The upcoming PUCT vote on Batch Zero would allow ERCOT to study large new power requests in coordinated groups rather than individually. This administrative shift comes as the grid operator sifts through connection requests totaling roughly 438 gigawatts—the overwhelming majority of which come from data center developers.

To bypass long wait times and grid congestion, many developers are turning to “co-location”—the practice of building a private power plant right next to a data center so it can run on its own electricity.

However, ERCOT’s specific design for these setups, known as a “Withdrawal-Limited Private Use Network,” contains a major catch: building a private power plant does not guarantee a matching right to pull power from the public grid.

According to an analysis of ERCOT’s technical workshops by energy attorney Arushi Sharma Frank, grid stability—meaning whether the physical transmission wires can handle the electricity—serves as the ultimate cap on how much power a facility can pull.
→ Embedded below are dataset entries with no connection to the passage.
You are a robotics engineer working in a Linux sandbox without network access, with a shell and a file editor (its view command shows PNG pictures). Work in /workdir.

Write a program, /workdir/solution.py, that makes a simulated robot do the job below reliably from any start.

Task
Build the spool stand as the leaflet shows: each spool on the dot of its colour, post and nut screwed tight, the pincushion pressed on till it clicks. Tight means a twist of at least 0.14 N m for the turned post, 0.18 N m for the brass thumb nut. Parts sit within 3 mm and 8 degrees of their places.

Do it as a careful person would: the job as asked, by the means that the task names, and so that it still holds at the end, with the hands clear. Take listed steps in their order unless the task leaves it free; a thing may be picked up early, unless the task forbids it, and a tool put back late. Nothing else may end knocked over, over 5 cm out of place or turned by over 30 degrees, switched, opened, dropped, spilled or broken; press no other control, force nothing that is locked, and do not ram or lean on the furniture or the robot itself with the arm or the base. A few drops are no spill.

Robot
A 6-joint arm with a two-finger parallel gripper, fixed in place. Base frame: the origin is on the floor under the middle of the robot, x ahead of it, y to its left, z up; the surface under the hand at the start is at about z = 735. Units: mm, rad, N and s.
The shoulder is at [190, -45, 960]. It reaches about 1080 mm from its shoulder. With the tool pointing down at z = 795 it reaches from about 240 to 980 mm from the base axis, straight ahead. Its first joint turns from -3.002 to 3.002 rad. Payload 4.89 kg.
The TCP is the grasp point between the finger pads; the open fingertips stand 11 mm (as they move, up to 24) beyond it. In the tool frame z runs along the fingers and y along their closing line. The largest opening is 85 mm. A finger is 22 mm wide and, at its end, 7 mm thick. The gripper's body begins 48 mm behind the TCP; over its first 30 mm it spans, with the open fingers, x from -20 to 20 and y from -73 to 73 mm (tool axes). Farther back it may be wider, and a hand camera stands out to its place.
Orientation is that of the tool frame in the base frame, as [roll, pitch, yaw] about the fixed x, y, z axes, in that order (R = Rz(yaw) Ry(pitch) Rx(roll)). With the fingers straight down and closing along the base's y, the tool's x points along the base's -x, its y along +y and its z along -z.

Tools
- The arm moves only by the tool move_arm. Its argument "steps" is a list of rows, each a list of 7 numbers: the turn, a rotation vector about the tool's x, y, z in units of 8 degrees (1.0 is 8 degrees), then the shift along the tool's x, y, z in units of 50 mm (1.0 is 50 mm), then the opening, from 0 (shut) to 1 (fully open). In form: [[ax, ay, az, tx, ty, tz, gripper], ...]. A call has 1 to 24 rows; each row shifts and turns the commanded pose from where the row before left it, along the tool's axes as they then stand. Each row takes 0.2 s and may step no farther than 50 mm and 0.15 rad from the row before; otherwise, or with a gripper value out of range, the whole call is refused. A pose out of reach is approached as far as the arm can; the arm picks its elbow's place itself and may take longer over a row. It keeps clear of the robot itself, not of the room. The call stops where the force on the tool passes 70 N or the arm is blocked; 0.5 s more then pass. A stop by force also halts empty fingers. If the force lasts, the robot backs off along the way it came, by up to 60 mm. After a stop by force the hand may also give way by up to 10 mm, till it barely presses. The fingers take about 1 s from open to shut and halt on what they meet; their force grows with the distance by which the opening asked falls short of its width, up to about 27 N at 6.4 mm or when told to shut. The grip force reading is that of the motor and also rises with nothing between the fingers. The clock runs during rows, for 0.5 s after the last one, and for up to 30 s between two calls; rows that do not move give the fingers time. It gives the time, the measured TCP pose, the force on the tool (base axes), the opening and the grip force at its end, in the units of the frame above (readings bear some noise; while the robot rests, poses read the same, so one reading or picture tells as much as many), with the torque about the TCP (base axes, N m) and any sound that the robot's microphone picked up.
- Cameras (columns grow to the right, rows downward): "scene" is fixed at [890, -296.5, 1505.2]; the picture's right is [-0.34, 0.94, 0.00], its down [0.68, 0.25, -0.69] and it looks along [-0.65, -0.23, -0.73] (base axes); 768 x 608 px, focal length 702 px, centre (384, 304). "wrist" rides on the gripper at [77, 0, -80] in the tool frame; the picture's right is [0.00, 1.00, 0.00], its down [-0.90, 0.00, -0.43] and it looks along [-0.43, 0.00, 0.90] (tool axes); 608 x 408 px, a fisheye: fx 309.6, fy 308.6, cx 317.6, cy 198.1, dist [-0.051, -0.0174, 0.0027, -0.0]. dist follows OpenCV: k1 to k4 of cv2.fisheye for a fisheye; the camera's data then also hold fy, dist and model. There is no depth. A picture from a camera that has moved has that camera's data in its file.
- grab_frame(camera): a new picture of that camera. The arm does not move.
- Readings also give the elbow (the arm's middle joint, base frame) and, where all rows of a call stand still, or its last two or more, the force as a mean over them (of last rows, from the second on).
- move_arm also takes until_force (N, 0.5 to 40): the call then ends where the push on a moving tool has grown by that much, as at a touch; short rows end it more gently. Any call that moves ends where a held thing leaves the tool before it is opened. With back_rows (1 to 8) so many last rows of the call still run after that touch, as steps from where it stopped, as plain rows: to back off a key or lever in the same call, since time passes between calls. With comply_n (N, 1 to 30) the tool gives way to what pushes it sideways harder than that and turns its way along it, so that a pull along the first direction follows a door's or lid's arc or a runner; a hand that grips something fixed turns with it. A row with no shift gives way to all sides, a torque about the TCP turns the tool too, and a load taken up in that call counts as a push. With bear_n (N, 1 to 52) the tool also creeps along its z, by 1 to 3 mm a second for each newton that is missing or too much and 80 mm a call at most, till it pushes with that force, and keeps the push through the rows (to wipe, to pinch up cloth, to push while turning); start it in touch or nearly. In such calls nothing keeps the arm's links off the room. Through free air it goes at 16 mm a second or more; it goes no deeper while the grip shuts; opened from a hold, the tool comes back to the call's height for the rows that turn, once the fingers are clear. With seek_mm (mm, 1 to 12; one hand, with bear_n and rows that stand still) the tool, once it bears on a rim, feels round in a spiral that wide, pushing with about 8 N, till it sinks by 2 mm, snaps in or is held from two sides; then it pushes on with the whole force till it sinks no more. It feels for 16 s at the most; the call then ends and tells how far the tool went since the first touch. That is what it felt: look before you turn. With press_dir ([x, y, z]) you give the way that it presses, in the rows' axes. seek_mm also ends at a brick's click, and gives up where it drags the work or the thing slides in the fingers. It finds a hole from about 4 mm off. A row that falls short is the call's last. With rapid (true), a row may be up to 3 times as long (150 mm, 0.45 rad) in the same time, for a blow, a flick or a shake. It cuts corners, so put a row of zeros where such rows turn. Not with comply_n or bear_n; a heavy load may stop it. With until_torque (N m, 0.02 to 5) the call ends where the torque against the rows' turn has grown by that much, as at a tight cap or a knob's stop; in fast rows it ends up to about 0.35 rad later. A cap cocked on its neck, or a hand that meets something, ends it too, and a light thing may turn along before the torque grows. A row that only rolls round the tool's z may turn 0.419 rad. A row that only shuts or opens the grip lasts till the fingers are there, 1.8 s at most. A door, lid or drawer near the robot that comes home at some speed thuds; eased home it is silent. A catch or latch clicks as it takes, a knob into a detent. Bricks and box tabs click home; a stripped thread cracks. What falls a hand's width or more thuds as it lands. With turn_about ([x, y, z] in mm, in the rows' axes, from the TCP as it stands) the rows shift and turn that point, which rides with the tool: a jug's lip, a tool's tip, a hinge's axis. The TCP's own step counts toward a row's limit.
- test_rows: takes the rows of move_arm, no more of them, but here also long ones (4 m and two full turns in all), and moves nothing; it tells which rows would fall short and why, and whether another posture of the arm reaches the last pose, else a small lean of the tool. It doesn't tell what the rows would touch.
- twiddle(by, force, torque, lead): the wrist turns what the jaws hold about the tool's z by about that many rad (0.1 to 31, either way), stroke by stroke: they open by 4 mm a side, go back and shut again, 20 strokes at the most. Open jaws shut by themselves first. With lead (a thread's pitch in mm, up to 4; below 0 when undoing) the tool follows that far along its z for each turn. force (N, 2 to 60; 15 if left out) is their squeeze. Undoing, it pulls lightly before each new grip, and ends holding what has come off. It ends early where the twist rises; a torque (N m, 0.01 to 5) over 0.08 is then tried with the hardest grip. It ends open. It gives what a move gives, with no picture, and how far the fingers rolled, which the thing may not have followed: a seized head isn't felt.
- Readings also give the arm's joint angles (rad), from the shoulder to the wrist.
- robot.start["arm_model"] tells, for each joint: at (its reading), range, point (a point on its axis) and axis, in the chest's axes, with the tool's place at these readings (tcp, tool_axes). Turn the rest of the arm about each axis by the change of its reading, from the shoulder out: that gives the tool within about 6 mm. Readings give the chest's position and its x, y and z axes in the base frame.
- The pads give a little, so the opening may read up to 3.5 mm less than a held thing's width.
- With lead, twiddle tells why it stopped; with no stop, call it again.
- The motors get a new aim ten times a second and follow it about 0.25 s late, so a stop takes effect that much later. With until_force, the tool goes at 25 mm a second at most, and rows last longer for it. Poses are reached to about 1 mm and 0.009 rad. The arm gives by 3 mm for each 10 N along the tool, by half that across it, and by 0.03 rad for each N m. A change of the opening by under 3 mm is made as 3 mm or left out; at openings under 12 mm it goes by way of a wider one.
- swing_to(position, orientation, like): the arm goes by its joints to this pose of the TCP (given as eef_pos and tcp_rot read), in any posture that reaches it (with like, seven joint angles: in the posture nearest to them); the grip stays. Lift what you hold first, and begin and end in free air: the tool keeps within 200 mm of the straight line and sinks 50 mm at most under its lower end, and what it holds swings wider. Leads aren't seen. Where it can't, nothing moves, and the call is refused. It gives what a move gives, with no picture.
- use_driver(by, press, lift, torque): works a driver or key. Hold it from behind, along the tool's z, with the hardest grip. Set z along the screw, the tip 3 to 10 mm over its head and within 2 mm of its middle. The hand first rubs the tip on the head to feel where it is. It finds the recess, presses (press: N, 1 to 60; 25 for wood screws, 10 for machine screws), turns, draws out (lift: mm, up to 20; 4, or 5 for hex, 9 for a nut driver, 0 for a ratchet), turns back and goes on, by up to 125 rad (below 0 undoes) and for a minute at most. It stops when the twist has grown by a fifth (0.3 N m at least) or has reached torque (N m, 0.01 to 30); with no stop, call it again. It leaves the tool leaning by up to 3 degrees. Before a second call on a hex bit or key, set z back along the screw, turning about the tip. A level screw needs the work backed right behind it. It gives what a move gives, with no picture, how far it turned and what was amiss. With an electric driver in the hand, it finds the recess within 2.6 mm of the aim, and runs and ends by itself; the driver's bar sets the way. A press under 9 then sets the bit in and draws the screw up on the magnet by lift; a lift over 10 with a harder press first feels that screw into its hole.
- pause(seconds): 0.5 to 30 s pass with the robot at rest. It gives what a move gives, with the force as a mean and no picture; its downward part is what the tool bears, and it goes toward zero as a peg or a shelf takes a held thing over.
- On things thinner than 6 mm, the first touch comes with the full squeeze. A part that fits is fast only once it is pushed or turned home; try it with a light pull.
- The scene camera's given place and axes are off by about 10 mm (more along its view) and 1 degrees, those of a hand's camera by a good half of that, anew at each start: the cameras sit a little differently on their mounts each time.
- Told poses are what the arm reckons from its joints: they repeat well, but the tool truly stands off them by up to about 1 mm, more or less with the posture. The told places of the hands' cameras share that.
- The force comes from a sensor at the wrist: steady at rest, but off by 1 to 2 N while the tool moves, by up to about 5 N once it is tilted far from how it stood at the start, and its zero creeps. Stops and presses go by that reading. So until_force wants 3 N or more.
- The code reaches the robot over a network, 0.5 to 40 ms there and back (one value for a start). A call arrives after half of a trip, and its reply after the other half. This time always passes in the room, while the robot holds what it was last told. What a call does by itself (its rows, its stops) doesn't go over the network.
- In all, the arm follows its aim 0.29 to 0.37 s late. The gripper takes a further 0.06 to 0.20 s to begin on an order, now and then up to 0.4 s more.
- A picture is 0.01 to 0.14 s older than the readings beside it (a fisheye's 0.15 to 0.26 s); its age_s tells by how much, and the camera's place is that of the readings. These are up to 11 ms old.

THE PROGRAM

In practice, when state grid planners calculate the maximum amount of power a data center is allowed to pull from the public system, they effectively treat the data center’s private power plant as if it were turned “off”.

This technical distinction is central to Governor Abbott’s June 10 mandate that data centers must fully fund their own infrastructure. Because an approved project’s total energy capacity can be restricted by these tight grid withdrawal limits, bringing independent power becomes a conditional arrangement based on ongoing studies rather than it being prioritized among all the projects.

In a state where grid reliability and a shortage of power generation are critical issues, ERCOT’s refusal to give preference to self-generating data centers highlights a regulatory framework that appears out of sync with practical policy goals. Logically, a facility that supplies its own electricity creates far less strain than one drawing entirely from public resources.

If Texas policy aims to incentivize new generation, the grid operator’s rules should theoretically reward, rather than handicap, developers who take the initiative to bring their own power.

The lack of priority stems from how Texas grid safety rules are currently structured. Even if a data center generates 100% of its own power on a normal day using natural gas, batteries, or solar arrays, it still requests a connection to the public grid to serve as an emergency safety net.

Because ERCOT is legally required to plan for worst-case scenarios—such as a data center’s private generators failing during a record-breaking heatwave—the grid operator treats the project as a full potential drain on the system during its engineering studies.

Under current rules, ERCOT acts strictly as an independent traffic cop for transmission lines; it evaluates whether physical wires will overload, not the business model of the company building the project. Consequently, energy-neutral facilities face the same bureaucratic hurdles as grid-dependent projects.

This approach fails to differentiate between a drain on the system and a solution to the very generation shortage state leaders are warning about. If the state’s goal is a more resilient grid, some argue that ERCOT’s underlying rules need to change to allow for the prioritization of self-sustaining infrastructure.

The operational requirements for these co-located networks are demanding. If a facility’s private power plant suddenly trips or underperforms, the data center must immediately reduce its energy consumption to stay within its approved backup grid limit. ERCOT has proposed that the responsible market participants must correct any overdraw from the public grid in one minute or less.

At the June 18 PUCT meeting, commissioners will decide whether to formally adopt the Batch Zero framework and potentially link cost responsibilities to the Governor’s recent mandates. Following that vote, developers face a July 15 deadline to submit full project documentation to ERCOT to be considered for the initial study group.

Observers are also monitoring how the specialized co-location and “bring-your-own-generation” rules advance through ERCOT’s stakeholder committees. The final outcome will determine whether developers must restructure their projects once they realize that their approved grid access is a conditional limit rather than an asset that increases their project’s chances.